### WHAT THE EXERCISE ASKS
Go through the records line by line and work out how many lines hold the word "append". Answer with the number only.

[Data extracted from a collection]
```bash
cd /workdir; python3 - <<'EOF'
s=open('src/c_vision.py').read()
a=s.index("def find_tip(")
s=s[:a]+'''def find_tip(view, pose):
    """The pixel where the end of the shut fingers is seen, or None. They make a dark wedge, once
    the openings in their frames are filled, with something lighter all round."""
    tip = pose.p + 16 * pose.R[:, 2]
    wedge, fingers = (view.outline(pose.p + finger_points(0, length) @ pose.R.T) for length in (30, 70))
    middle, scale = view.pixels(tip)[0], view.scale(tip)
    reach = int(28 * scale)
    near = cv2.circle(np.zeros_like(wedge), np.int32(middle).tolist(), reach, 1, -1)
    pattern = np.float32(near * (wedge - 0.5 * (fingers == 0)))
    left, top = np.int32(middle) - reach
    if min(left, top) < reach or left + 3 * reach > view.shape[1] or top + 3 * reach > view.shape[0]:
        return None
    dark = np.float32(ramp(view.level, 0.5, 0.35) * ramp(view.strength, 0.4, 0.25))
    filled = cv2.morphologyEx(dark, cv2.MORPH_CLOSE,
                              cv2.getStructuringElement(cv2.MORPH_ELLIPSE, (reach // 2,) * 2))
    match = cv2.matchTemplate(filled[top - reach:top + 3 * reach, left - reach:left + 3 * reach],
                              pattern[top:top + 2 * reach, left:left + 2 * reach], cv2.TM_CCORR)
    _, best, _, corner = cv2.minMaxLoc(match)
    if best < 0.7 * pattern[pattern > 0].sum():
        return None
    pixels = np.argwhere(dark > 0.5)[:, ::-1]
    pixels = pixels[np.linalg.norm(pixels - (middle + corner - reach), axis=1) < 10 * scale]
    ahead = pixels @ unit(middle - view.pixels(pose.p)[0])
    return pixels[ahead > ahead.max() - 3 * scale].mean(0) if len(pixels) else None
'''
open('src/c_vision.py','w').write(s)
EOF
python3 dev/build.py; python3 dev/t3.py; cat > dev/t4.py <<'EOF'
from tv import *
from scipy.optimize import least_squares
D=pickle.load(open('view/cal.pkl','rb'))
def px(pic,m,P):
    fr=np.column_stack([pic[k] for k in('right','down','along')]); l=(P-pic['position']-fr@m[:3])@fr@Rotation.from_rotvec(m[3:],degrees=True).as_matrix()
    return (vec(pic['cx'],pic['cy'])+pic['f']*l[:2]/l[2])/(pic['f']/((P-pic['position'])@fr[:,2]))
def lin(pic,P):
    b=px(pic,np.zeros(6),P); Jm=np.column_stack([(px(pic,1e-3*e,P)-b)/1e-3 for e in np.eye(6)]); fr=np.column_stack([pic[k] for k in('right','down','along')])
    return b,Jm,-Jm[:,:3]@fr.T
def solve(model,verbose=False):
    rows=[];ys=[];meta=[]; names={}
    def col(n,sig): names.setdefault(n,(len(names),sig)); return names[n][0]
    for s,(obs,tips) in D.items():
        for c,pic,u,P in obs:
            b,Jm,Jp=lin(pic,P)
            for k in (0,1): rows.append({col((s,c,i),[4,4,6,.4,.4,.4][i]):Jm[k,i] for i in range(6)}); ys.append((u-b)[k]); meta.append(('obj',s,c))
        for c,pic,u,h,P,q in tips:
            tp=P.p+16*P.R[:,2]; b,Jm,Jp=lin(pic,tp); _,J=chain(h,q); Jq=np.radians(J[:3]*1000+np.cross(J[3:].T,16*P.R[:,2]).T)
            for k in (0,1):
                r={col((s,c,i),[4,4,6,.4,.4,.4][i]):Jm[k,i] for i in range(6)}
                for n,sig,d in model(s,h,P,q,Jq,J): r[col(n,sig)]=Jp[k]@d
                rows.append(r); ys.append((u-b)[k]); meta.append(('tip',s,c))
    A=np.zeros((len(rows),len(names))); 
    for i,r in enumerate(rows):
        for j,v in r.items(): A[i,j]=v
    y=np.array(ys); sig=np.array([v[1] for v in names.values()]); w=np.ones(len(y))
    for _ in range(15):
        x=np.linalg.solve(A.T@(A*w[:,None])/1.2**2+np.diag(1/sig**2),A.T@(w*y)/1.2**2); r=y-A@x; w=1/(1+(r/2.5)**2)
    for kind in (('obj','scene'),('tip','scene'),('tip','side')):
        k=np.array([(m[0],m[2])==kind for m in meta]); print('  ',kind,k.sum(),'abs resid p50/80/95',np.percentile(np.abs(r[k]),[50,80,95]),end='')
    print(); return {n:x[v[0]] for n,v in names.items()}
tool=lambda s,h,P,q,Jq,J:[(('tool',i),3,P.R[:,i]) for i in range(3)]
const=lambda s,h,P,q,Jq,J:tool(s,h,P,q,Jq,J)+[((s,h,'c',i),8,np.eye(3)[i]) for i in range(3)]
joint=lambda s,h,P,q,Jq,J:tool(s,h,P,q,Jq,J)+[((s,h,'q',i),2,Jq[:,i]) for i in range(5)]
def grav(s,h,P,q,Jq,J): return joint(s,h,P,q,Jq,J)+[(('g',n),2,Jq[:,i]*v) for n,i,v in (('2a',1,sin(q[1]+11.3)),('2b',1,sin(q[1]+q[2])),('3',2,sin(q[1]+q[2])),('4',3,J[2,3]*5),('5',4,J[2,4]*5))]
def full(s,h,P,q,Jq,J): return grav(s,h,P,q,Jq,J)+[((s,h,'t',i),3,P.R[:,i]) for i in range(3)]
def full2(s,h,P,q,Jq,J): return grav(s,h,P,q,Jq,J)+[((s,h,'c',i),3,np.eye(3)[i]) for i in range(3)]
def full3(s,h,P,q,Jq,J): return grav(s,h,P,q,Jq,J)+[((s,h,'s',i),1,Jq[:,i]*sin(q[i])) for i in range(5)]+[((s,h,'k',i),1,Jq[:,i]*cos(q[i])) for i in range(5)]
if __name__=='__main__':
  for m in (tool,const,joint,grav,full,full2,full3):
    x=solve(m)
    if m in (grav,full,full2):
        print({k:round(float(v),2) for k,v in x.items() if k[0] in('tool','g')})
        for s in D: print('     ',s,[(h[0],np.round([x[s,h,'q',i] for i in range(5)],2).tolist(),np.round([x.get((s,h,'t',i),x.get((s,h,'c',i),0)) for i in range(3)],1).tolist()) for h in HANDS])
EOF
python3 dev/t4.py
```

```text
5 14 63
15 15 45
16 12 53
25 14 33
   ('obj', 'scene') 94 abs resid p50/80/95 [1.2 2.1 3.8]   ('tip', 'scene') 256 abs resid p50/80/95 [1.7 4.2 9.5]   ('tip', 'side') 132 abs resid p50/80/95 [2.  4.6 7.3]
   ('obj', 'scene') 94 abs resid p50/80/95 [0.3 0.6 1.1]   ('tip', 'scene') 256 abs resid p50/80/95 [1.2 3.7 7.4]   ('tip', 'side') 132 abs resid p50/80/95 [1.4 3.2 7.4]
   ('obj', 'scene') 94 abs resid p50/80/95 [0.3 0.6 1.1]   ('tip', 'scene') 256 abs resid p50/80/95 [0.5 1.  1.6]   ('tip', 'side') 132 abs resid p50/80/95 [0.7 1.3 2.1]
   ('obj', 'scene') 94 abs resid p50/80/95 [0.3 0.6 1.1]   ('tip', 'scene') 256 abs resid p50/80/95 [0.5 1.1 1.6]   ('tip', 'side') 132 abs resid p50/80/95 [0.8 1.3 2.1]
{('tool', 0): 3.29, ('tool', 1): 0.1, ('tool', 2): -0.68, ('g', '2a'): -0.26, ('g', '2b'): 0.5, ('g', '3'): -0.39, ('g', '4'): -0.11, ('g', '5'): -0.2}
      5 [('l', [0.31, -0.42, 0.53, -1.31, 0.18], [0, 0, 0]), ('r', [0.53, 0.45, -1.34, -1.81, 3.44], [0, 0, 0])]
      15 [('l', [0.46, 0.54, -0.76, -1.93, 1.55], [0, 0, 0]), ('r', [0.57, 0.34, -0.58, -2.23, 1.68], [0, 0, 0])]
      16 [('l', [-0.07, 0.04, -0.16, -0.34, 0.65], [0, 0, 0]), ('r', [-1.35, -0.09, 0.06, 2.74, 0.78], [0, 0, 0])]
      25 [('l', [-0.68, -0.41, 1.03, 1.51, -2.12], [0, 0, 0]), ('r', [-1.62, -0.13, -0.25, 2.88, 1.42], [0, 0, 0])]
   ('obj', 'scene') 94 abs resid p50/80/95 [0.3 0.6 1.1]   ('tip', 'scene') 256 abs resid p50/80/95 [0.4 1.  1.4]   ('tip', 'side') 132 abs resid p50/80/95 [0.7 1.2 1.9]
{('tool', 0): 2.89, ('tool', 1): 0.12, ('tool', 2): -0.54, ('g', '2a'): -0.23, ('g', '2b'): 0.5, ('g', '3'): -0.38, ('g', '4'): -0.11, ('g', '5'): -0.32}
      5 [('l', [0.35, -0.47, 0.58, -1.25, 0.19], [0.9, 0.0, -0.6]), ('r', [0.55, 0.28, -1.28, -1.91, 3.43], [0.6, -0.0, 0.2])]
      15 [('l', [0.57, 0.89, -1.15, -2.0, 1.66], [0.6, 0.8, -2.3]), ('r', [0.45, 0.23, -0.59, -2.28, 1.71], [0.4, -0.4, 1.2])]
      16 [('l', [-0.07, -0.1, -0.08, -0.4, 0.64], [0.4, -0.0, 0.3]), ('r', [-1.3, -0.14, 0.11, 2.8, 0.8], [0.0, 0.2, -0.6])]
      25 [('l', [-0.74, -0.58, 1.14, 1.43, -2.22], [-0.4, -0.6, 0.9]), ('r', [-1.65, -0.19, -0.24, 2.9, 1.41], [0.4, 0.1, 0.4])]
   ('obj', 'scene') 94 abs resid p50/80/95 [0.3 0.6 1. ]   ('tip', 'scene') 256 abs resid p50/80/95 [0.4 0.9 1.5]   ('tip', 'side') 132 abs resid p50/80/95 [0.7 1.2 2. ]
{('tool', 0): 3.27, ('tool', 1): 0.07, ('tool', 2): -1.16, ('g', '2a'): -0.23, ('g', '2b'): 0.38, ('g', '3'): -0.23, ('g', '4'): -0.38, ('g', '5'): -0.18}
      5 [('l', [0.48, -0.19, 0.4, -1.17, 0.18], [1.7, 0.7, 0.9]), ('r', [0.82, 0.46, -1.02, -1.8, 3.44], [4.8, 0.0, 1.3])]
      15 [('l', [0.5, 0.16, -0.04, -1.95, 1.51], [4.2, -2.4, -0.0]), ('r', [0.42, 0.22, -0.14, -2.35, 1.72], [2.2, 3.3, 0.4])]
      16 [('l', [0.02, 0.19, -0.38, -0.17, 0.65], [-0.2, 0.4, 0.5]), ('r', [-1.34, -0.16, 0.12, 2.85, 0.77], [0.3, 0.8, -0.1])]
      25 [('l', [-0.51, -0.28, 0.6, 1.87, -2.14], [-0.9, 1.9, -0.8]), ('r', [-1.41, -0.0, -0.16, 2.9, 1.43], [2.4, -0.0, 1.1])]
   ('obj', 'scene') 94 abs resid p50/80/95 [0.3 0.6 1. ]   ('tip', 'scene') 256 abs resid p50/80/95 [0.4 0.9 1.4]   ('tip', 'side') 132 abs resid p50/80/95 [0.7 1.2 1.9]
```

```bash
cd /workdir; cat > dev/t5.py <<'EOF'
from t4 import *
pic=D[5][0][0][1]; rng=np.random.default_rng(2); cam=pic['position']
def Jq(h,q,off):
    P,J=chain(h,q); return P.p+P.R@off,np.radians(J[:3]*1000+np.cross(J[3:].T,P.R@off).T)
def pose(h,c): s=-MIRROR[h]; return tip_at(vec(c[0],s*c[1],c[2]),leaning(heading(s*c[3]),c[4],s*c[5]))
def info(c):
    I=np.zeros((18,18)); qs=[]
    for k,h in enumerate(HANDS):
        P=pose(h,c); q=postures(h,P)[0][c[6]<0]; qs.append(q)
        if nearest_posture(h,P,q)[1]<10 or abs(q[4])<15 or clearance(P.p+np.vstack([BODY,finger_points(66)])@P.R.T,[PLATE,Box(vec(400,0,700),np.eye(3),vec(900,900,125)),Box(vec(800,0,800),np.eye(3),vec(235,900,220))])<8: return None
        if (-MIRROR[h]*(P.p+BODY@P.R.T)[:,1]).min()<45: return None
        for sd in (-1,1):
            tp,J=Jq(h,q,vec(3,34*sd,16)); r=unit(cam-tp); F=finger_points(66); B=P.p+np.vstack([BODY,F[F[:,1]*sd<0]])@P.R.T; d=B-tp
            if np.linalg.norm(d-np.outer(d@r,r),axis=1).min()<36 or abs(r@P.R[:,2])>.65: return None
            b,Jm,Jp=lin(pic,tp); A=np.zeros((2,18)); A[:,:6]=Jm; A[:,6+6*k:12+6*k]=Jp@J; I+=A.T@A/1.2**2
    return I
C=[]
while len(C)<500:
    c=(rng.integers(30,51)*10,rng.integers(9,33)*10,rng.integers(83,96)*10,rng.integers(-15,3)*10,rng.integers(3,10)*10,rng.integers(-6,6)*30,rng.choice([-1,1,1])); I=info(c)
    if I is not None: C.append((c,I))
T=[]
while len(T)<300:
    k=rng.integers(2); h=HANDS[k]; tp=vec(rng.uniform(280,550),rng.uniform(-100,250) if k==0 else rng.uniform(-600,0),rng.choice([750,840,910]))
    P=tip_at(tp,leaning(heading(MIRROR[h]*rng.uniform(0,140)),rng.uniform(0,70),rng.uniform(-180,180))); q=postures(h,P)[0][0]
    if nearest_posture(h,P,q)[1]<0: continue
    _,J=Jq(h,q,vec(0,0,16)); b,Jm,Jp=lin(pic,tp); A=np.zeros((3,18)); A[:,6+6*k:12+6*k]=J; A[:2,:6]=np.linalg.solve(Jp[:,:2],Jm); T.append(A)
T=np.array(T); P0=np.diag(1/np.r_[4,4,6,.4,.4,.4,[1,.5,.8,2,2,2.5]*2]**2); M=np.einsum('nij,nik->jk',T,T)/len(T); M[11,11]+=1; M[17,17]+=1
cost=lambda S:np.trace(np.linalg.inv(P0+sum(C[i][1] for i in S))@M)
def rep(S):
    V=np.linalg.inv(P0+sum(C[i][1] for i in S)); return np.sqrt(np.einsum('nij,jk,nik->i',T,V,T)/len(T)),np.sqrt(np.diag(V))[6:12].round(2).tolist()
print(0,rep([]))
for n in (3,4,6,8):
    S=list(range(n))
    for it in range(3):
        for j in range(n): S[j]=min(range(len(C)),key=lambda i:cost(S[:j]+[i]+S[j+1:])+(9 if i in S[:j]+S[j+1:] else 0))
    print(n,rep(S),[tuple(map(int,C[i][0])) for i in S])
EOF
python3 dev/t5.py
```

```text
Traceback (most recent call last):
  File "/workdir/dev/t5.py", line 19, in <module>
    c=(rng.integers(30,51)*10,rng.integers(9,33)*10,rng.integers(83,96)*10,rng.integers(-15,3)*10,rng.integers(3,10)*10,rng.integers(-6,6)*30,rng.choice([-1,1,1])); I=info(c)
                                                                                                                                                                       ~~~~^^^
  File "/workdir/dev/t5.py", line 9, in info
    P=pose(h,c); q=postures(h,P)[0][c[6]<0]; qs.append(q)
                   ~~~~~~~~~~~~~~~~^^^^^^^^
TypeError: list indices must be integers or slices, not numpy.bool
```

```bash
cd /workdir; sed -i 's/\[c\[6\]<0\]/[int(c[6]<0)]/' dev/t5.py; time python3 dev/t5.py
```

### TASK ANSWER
6